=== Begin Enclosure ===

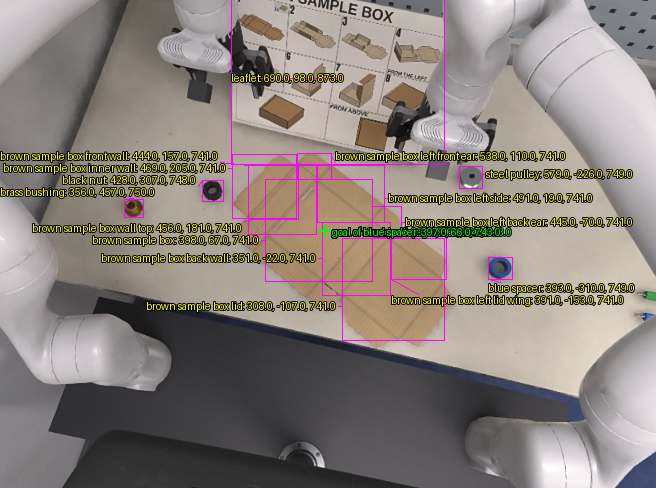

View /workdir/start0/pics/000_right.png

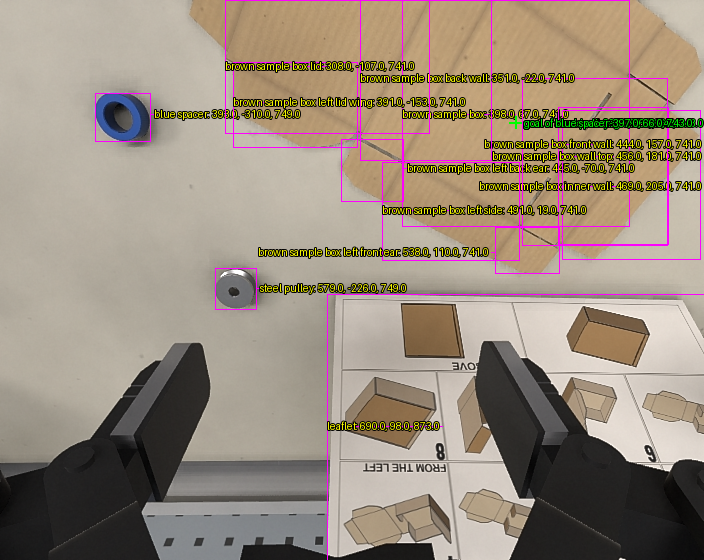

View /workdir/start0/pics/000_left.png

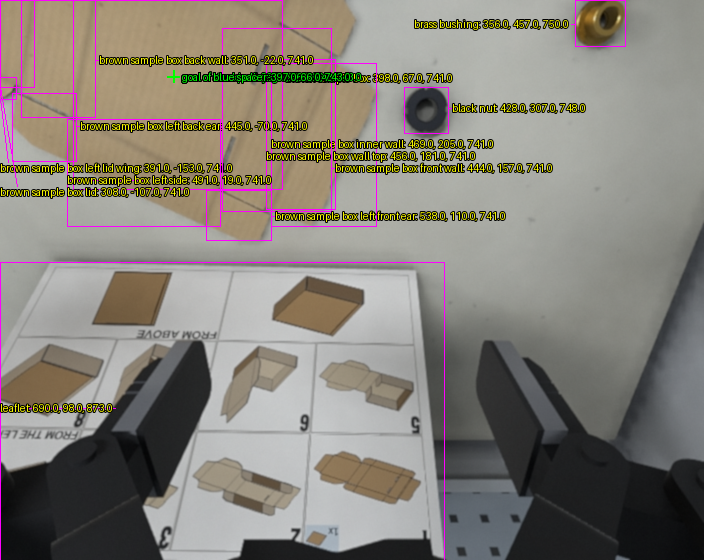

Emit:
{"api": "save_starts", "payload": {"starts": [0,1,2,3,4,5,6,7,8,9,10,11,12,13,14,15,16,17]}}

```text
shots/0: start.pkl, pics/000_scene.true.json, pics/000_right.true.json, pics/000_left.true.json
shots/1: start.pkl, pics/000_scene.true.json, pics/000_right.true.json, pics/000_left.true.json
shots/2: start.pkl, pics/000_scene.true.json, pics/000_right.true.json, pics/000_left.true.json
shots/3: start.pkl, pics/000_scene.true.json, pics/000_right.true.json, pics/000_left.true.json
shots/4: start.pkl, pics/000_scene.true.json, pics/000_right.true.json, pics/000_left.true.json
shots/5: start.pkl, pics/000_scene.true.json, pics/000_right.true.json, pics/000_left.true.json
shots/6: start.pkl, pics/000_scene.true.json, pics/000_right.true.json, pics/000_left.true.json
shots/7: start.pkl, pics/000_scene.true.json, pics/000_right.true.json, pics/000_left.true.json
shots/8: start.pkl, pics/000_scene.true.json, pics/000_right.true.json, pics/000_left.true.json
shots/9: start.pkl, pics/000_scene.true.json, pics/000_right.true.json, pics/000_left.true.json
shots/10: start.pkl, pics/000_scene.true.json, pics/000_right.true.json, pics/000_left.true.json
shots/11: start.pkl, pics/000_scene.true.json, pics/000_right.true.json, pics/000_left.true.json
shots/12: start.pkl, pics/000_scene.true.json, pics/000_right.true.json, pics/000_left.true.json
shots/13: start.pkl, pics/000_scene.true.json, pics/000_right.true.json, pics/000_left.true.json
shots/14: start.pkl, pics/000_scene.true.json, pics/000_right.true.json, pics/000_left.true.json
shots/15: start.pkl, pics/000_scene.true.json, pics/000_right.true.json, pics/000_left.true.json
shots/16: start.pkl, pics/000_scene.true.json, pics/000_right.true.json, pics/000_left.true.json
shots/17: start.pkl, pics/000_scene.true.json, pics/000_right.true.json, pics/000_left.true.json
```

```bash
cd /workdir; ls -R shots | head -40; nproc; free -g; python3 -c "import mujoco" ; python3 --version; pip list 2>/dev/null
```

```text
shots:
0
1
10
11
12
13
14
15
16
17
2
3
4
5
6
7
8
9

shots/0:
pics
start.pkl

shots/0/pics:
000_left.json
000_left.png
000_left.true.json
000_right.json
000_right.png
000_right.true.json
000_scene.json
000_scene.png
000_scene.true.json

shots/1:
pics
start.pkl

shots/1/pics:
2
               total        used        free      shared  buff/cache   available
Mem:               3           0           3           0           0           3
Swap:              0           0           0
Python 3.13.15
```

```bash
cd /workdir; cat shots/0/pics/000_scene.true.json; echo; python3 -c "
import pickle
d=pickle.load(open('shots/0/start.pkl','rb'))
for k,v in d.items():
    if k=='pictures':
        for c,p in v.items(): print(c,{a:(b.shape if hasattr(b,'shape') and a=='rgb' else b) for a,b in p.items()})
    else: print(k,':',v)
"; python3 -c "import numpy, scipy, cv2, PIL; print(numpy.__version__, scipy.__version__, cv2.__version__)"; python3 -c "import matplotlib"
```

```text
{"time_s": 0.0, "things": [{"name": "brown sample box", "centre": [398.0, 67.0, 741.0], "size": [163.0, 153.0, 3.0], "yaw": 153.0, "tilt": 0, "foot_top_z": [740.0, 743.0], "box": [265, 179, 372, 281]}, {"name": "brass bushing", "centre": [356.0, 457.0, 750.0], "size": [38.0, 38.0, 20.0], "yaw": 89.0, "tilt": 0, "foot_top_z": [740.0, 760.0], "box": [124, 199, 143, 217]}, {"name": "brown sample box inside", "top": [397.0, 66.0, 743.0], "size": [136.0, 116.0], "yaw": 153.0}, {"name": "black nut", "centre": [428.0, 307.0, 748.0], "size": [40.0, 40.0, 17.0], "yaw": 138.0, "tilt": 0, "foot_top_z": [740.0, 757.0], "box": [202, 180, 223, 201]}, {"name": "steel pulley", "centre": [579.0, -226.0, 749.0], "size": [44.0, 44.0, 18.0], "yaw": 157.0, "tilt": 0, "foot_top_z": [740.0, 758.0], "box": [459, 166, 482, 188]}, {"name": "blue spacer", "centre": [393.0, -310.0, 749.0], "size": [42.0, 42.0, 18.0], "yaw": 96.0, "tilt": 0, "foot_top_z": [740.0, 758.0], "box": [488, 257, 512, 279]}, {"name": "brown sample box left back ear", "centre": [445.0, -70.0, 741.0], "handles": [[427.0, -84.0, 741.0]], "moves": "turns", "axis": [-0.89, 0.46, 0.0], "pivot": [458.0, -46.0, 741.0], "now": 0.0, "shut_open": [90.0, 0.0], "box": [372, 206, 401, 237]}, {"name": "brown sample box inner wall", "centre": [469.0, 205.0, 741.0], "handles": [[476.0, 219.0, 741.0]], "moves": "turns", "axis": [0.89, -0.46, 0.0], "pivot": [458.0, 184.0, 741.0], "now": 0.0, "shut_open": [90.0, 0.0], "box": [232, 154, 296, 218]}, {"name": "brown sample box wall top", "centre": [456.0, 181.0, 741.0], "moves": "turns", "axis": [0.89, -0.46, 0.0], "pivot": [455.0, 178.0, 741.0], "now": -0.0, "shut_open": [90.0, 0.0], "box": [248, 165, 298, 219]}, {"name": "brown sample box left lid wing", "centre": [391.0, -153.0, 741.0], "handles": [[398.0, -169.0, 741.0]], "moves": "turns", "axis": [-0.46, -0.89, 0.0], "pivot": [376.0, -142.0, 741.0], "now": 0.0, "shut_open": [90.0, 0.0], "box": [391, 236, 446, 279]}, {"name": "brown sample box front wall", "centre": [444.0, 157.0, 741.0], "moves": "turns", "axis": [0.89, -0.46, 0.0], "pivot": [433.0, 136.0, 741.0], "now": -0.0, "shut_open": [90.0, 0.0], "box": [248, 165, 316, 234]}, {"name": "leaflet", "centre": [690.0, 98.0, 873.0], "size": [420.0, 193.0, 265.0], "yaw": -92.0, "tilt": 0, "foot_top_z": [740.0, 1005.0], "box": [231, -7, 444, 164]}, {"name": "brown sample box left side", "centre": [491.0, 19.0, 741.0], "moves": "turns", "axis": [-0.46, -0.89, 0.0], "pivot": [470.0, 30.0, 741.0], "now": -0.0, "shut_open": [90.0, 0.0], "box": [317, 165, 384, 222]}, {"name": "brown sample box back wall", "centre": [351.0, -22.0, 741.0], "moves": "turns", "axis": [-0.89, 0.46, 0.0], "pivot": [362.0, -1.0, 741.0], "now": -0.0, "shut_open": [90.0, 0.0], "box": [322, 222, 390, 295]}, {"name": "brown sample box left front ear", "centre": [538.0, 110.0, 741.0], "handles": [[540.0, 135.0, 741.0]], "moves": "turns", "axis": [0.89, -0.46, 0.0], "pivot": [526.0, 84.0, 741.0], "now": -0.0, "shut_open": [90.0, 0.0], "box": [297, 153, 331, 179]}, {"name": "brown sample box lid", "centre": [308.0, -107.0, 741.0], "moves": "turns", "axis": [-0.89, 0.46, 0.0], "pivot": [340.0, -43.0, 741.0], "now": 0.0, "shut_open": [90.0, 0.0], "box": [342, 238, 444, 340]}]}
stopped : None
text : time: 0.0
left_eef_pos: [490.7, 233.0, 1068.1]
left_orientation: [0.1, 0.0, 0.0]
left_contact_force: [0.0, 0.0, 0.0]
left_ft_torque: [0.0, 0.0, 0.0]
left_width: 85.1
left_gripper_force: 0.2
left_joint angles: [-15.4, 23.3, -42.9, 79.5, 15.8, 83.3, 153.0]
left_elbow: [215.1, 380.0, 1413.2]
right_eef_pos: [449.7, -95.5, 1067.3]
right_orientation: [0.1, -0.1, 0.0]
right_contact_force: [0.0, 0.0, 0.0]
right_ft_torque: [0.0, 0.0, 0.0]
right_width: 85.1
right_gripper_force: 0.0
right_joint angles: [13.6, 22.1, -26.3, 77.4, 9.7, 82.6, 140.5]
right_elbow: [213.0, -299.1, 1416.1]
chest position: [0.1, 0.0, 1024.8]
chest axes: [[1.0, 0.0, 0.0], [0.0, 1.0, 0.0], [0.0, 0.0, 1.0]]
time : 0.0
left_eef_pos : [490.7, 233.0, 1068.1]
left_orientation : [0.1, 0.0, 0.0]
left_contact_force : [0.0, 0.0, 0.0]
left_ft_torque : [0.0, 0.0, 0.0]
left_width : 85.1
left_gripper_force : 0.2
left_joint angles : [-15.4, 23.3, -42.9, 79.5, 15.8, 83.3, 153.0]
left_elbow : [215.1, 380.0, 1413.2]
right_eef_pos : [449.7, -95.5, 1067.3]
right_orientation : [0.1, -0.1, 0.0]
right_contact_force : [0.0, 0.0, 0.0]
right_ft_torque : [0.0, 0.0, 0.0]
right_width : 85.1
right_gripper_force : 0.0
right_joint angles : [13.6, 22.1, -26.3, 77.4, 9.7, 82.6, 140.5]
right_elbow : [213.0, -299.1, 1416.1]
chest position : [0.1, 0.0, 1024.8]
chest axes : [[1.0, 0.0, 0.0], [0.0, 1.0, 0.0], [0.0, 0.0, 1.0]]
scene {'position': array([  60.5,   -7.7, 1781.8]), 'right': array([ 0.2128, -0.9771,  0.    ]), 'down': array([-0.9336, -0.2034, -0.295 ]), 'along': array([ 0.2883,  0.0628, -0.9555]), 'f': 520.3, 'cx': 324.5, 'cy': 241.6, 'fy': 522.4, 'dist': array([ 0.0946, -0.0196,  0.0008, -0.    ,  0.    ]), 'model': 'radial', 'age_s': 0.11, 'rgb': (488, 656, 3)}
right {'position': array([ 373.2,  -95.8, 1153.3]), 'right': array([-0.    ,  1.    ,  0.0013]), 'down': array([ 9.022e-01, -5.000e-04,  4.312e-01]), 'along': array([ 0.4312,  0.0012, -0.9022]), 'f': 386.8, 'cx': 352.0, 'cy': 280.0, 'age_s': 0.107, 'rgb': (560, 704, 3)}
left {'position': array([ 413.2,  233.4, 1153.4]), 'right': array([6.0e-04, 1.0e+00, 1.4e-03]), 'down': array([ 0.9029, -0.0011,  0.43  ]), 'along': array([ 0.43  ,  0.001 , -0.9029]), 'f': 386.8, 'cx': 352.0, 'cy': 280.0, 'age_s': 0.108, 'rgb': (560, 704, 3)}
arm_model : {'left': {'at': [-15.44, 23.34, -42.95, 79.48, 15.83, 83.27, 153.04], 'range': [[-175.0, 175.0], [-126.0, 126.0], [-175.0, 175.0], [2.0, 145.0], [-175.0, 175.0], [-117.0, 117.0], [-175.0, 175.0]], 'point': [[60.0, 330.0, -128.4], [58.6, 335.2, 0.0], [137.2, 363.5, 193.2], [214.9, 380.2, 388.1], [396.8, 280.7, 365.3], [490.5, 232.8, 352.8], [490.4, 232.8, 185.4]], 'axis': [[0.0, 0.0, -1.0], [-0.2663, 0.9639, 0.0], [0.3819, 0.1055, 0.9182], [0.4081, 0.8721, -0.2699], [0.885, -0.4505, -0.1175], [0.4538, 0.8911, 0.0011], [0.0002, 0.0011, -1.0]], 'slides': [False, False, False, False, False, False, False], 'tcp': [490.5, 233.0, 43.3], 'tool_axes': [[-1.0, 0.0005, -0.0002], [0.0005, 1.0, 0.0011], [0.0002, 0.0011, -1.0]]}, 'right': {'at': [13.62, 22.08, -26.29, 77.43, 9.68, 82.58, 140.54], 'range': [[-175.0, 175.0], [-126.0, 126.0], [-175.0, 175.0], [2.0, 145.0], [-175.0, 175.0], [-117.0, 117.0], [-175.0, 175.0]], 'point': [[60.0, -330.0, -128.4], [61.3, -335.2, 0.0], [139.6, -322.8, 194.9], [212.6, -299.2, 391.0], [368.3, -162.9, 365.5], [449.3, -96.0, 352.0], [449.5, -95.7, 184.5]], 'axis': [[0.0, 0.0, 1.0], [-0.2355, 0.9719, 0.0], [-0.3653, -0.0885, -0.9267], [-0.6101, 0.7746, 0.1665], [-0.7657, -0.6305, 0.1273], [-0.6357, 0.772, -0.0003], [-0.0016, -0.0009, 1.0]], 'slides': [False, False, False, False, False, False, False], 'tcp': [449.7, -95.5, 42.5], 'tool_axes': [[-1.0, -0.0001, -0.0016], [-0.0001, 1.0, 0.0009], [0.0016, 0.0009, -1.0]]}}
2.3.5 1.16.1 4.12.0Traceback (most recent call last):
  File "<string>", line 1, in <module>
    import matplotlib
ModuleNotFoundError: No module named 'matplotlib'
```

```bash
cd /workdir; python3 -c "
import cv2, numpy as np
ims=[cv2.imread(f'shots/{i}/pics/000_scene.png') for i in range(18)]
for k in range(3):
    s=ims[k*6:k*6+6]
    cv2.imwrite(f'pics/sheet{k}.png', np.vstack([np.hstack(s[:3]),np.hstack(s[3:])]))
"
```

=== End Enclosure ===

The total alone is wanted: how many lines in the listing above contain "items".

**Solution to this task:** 2